I can give a good example....
I was working in a rooftop plantroom reparing some equipment in a Hospital in London area, and looked down into a locked compound that the public cannot see.
In there was hundreds of broken aluminium zimmer frames. I asked the NHS property liasion manager alongside me, what is all that about ?
Well it seemed they sacked a handyman who repaired the broken zimmers and other such mundain but essential equipment, and if one screw comes loose now, they are put in the compound as scrap, unsafe due to health and safety.
Thousands of pounds worth of zimmers, wasted, and they have to order more. Now thats hospital inefficiency, and could easily be sorted by reinstating the handyman who repaired them.
These are the things that should be looked at, not Goverment interference.

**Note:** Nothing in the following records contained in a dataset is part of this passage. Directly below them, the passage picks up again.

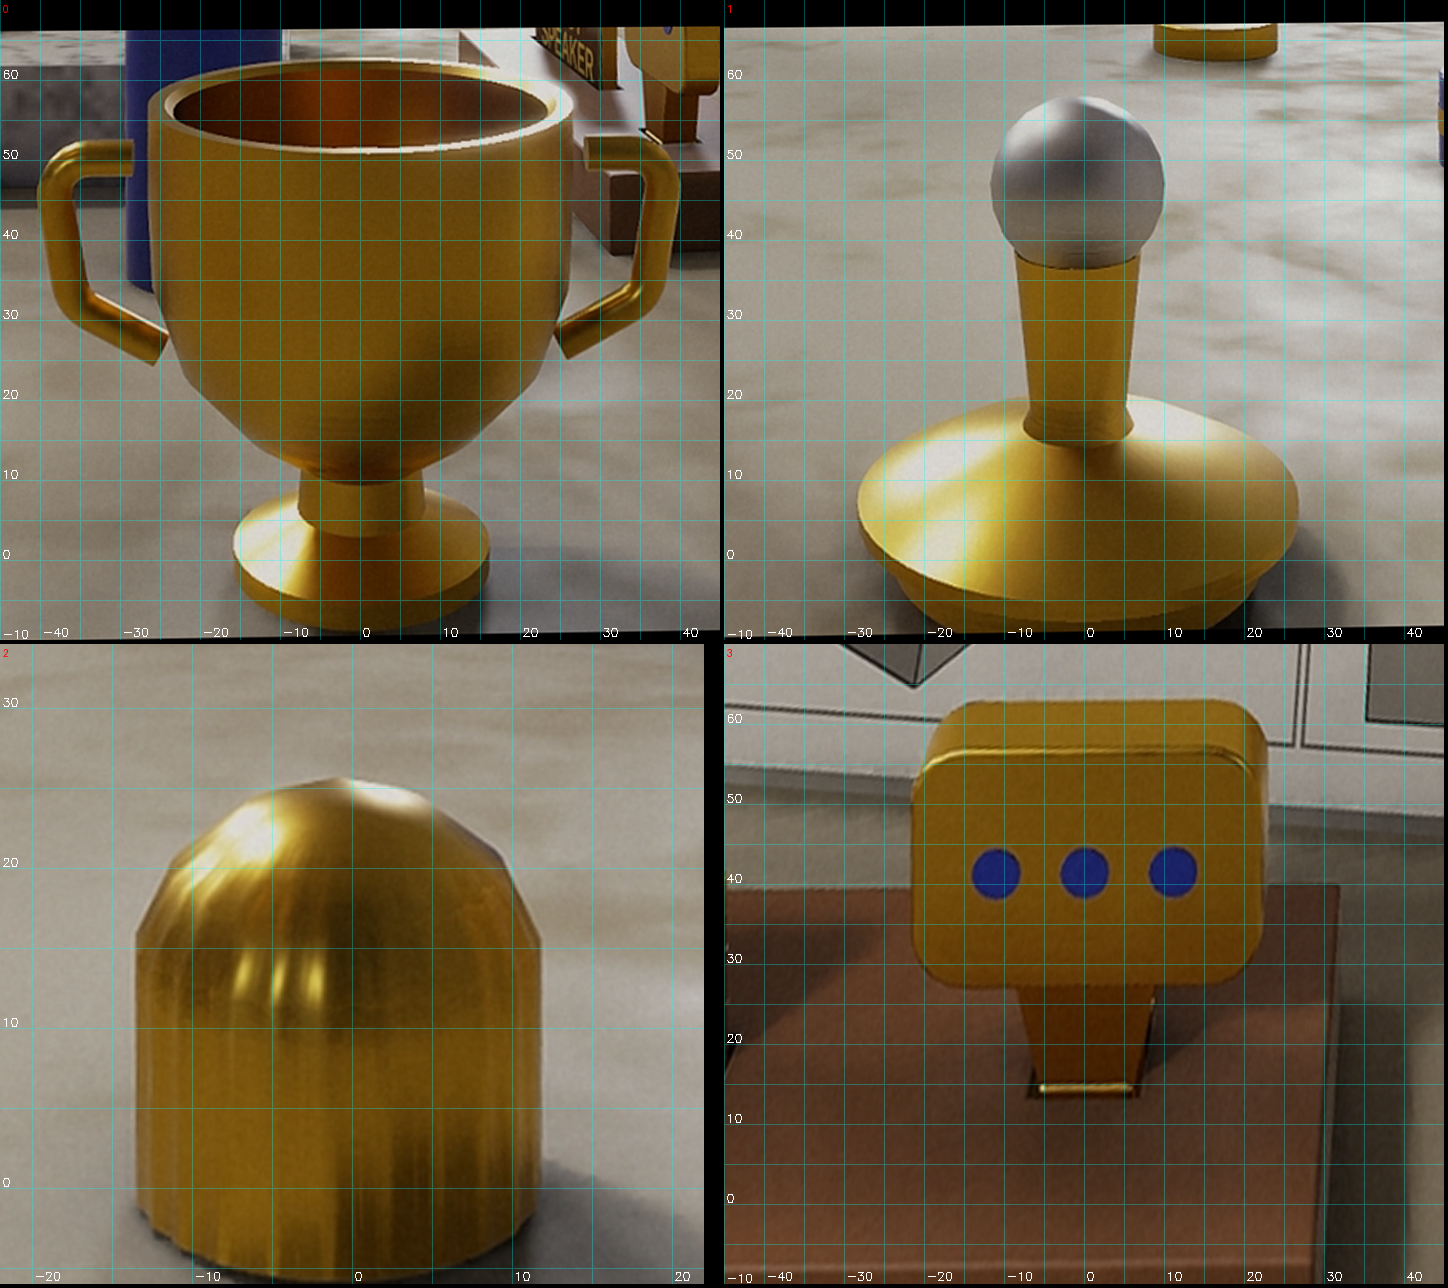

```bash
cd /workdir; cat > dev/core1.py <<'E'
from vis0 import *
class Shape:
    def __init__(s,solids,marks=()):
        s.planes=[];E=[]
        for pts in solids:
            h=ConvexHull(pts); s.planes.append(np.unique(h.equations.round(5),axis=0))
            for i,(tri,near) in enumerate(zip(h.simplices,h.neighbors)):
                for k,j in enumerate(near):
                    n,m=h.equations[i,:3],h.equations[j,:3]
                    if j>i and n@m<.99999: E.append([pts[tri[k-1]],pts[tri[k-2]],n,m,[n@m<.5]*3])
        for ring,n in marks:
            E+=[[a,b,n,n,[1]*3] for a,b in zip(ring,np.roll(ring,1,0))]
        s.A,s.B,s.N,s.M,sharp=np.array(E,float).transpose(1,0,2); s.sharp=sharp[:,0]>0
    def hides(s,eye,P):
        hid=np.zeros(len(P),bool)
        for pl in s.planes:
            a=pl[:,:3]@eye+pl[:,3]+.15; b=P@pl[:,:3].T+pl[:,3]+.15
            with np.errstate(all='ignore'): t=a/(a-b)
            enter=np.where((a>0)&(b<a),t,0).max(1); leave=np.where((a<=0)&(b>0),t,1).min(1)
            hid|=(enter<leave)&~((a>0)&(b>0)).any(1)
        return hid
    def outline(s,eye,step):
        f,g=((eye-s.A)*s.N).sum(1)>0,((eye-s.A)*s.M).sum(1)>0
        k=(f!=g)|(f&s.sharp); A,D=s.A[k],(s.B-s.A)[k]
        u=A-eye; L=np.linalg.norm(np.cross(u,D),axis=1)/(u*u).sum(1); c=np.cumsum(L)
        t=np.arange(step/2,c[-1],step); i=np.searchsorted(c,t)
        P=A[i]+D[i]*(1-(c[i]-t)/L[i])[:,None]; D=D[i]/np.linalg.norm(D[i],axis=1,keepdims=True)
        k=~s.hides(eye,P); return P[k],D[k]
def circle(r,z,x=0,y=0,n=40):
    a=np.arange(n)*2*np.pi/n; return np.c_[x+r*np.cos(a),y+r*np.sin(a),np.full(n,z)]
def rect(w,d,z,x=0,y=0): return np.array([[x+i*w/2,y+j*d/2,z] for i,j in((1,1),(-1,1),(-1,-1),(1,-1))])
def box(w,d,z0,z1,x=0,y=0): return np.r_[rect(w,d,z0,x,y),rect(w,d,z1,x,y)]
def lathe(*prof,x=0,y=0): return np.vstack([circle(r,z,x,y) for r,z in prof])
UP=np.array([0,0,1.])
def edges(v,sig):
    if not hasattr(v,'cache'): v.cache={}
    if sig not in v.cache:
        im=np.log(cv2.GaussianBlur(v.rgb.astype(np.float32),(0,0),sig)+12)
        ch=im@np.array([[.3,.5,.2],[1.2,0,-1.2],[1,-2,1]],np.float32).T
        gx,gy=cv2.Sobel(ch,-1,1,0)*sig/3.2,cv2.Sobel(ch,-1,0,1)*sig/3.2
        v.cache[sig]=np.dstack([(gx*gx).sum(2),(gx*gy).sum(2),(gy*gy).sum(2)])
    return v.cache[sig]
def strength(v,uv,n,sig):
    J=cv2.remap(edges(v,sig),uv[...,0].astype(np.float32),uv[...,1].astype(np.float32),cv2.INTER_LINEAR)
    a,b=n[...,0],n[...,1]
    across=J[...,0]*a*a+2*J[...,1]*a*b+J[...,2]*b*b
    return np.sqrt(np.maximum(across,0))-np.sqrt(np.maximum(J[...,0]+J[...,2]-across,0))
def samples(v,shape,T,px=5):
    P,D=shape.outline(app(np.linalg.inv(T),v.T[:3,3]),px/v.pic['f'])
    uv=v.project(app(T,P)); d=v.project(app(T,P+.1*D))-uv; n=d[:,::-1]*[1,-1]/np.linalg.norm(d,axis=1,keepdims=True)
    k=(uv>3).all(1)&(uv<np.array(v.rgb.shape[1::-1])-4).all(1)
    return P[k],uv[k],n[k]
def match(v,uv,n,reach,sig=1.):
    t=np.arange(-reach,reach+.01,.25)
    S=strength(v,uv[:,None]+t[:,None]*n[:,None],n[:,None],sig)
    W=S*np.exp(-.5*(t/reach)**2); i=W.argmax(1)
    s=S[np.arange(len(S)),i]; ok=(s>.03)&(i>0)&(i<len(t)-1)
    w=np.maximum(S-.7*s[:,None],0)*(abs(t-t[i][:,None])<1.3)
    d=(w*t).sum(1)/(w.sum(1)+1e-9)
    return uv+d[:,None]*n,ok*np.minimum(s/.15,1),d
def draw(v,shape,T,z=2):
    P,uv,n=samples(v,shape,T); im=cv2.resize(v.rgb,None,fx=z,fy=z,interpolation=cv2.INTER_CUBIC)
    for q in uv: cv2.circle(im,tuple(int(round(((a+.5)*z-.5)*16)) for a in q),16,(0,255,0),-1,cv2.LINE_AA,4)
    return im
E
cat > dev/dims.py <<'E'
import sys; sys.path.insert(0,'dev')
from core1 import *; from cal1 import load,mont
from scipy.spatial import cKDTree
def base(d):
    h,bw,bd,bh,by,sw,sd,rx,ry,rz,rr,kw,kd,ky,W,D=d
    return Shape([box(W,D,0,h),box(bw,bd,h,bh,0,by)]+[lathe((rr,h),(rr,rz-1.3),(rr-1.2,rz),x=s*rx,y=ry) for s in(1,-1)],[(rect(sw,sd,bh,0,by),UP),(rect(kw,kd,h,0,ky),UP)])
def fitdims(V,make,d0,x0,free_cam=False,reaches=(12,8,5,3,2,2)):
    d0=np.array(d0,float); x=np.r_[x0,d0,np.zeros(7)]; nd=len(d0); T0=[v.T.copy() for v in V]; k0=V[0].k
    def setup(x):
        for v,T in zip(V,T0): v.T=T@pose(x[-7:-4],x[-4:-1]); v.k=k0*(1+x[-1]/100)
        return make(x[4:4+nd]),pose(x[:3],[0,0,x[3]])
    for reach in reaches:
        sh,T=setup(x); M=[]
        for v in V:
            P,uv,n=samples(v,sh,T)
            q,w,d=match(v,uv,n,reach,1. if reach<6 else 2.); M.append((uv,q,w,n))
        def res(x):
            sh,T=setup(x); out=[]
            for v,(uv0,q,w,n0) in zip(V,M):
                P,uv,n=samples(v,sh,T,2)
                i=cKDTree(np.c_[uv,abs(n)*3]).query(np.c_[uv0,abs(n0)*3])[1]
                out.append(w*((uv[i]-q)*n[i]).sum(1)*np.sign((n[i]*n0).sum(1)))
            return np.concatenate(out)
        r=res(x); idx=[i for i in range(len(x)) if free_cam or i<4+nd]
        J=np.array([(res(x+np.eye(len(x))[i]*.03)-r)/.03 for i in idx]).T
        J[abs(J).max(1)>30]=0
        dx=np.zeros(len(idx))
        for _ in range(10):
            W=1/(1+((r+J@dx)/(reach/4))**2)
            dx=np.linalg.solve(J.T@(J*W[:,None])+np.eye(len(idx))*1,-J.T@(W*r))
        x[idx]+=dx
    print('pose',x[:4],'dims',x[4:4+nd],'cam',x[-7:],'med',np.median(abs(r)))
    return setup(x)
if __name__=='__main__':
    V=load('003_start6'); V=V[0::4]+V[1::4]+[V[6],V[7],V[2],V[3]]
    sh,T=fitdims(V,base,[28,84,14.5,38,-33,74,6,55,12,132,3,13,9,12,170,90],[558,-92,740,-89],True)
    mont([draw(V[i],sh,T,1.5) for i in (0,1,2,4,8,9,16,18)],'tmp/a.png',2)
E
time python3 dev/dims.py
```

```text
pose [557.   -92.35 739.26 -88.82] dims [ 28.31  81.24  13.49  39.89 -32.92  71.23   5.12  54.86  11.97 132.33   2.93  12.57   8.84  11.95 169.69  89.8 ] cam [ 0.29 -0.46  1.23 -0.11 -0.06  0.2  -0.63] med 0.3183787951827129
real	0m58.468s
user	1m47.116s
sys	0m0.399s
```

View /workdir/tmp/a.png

I worked in the NHS for 3 years and whilst I only have the hospital I worked at to go off I've heard similar stories from colleagues regarding others too so it wouldn't surprise if it's the same all over the country.
The vast majority of managers are unqualified morons (really, I can give so many examples) - on ridiculously high salaries for their work without really being accountable for their actions. There are a large number only in the senior positions they are in because there were no other applicants for the jobs - sad but true.
The amount of money wasted is ludicrous, thousands of pounds of drugs wasted every month because the ward staff keep opening new packs of tablets etc then they have to be thrown away instead of being used up.
HUGE amounts of money wasted on IT, web applications and so on because the people making the decisions don't have a clue about what they're deciding on and whether it's a good price or not (I was the most IT literate person in my department, was asked about a £1 million piece of software they were having developed for use nationwide, told them all the problems I saw with it, they ignored them and went ahead with it anyway...). The companies dealing with the NHS put their prices up (and for other public sectors too) because they know they'll get away with it.
Spending massive amounts of money to attempt to save money - all the mergers, restructures and other bullshit may look good on paper but they don't take into account that when they change name/logo etc they have to pay for branding, stationery, vehicle graphics etc. Another great example was a review on all admin & clerical staff (when too many managers was the problem, not the staff under them) so they paid £60,000 to have an outside company do a review on where money could be saved. This took over a year and a half and they'd have needed to get rid of more than 5 staff just to cover the costs of the review!
I could go on and on but my old manager said you can either work in the NHS or couldn't. The perks were great but seeing my tax money wasted like it was nothing really drove me up the wall and was one of the main reasons I left. I'd love to be optimistic and think it will improve one day but after working there it's very clear it never will.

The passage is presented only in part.